When a country receives TPS, any national of that country or a stateless person who has habitually resided in the country who is already in the U.S. can apply for this program. TPS can be granted for 6, 12, or 18 months and can be extended under certain circumstances. Nevertheless, to be eligible for TPS, an individual must:

  • Be a national or habitual resident of a designated country
  • Be continuously physically presented in the U.S. since the country’s TPS designation
  • You have continuously resided in the U.S. since a date specific by the Secretary of Homeland Security
  • You pose no threat to the U.S. for nefarious, criminal reasons determined by a U.S. agency

How does the application process work?

If you meet TPS eligibility criteria, the application process will begin by filing Form I-821, Application for Temporary Protected Status.
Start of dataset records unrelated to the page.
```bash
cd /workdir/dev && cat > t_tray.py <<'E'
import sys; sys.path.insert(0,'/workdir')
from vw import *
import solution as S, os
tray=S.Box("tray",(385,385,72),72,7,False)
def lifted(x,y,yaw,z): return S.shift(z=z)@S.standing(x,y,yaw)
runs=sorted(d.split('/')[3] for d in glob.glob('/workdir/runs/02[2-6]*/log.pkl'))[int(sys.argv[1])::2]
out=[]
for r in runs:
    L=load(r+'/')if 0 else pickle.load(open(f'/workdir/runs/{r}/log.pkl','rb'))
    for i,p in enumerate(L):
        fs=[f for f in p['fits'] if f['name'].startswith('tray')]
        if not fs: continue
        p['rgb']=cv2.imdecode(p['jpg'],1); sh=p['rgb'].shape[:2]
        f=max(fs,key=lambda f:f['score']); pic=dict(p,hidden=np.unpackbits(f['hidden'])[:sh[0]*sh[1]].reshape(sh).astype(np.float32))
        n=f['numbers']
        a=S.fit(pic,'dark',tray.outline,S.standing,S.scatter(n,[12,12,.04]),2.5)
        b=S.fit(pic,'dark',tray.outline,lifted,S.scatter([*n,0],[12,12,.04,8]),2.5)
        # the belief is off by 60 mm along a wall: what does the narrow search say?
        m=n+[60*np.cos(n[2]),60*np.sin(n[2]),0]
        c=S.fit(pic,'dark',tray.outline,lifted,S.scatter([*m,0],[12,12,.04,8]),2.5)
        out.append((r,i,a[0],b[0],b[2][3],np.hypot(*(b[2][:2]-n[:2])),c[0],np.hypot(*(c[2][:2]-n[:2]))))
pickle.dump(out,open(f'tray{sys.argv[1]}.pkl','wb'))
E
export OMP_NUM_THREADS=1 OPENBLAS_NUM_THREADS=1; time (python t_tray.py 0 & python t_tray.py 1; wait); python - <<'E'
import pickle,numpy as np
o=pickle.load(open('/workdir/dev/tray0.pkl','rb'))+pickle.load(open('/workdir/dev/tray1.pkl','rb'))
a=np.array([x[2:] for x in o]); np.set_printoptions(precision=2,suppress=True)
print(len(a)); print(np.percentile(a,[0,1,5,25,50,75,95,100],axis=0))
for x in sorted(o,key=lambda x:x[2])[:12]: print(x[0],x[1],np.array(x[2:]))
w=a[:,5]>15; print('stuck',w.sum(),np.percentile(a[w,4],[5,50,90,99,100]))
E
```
To register, you can file this form through USCIS’ webpage. It’s often beneficial to file Form I-765, Request for Employment Authorization, alongside Form I-821. However, it’s imperative to note that it’s unnecessary to file Form I-765 with your TPS application, as it can be filed at any time. Filing this form will speed up the process if you’re eligible. In addition, if applicable, you can file Form I-160, Application for Waiver of the Grounds of Admissibility. If you are considered inadmissible to the U.S. but want a waiver on the grounds of that judgment, you would file this form.

Furthermore, you will have to provide supporting evidence and documentation. You must provide evidence of your identity and nationality to prove you are a habitual resident in a country with a TPS destination. You will also have to provide evidence of the date of entry. Essentially, this proves when you entered the U.S. Moreover, you will have to provide documentation that shows you were residing in the U.S. at the time your country of origin was granted TPS by providing continuous residence (CR) evidence. To register for TPS for the first time, various fees are involved. If you are re-registering, you will not be subject to any fees for filing Form I-821.

For more information regarding TPS, please don’t hesitate to contact a trusted lawyer from the Law Offices of Aditya Surti, LLC. Our legal team is prepared to help guide you through each phase of this process.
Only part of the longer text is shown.